Review Fix chats with A Favor director Tannia Kustka, who lets us know all about the creative process behind the film and what to expect from it at this year’s Queens World Film Festival.
Review Fix: What was the inspiration for your film?
Tannia Kustka: Me. I was my own inspiration. I wanted to tell a story that made people feel, see a different side of people they don’t see…show that we are all human and we all struggle in our journeys in life. Where better to pull from in writing this story than from my own life experiences. I think as people we have become accustomed to using words as labels for people. We like to put them into categories based on what we briefly see on the surface. But human beings are complex. There is always so much more underneath than just a military woman. She is a woman who is a mother who is in the military who has viewpoints and makes decisions. Whether good or bad, it’s all in who is looking. All these are layers, or colors if you will that make up this very unique human being.

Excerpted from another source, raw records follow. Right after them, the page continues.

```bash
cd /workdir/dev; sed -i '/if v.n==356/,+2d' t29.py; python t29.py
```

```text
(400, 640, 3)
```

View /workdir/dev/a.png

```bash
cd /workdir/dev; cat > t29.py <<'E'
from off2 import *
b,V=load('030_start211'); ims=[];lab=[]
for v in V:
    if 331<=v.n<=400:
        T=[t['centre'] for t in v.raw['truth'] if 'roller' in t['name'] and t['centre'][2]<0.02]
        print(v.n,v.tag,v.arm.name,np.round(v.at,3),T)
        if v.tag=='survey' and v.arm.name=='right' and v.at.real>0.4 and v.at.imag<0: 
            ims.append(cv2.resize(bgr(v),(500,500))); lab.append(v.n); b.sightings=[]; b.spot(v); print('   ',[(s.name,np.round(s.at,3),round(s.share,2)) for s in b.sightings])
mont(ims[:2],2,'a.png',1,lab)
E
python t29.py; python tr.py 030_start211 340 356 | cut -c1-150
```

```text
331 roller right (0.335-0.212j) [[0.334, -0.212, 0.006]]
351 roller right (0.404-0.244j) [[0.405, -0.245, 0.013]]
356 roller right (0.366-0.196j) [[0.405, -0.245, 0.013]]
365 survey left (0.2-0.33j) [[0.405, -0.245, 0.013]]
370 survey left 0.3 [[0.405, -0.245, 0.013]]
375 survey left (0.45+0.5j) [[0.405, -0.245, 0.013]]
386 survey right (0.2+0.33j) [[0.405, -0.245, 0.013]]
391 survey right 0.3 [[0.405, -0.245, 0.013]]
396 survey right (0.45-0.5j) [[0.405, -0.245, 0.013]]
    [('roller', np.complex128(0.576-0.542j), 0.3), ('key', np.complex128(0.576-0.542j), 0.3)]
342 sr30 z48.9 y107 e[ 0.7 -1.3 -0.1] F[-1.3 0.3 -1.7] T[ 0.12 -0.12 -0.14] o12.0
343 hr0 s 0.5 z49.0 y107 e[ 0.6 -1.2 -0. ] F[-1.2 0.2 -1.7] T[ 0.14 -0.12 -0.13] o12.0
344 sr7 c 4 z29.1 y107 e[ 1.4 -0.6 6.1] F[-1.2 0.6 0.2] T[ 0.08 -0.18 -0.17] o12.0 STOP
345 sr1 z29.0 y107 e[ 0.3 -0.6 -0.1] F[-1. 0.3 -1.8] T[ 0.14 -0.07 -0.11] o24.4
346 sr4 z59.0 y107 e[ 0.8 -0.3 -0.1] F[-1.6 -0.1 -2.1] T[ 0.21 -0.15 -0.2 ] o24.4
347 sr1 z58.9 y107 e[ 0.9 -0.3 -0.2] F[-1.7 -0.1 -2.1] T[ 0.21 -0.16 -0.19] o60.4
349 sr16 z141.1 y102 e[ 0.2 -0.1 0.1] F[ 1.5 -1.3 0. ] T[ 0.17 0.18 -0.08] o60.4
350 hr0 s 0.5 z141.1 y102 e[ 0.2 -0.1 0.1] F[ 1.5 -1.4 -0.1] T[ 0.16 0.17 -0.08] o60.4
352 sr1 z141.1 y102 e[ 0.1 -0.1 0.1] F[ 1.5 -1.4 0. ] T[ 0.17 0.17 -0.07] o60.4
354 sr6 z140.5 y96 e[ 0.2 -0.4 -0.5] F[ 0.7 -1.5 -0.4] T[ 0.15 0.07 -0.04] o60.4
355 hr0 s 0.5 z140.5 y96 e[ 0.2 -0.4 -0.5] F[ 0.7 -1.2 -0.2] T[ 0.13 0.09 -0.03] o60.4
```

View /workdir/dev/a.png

Review Fix: What did you learn about yourself while making?
Kustka: I learned that I kept the faith I have in me in my project as well. Even though filmmaking is an arduous process, and when I had the idea and passed it around for feedback I could see the doubt in people’s faces, I didn’t steer from making it. Their opinions were only important in that it brought me back to the drawing board. I made changes and flushed out parts to make the story stronger but I didn’t think of dropping it. I didn’t give up on it. If a door closed, I looked for another one. Sometimes I just crawled through a window. Slowly but surely I put one step in front of the other and it got done.
Review Fix: What was the most challenging part of making it?
Kustka: Finding the cast and crew that I wanted! Schedules and budgets were factors in having to go back to the drawing board sometimes and find alternate solutions. I learned how to balance finding alternative solutions and still maintaining my level of expectation for excellence. The bar must always be met or superseded.
Review Fix: How do you want it to be remembered?
Kustka: I want people to be curious of what makes others tick, be more compassionate because you do not really know people until you walk in their shoes. If someone who sees my film remembers it and approaches someone in their life with more understanding, more patience, more compassion, then I have succeeded in what I set out to do.
Review Fix: How does it feel to be a part of the festival?
Kustka: It’s exhilarating and surreal! I had an idea of what I thought it was supposed to be like but actually experiencing it has gone beyond what I imagined.
Review Fix: What’s next?
Kustka: Shoot! I have a couple more stories I want to shoot and get out there for people to see.
Review Fix: Anything else you’d like to add?
Kustka: I am grateful to my grandfather for giving me a strong foundation in staying curious, storytelling and the belief in myself to accomplish anything.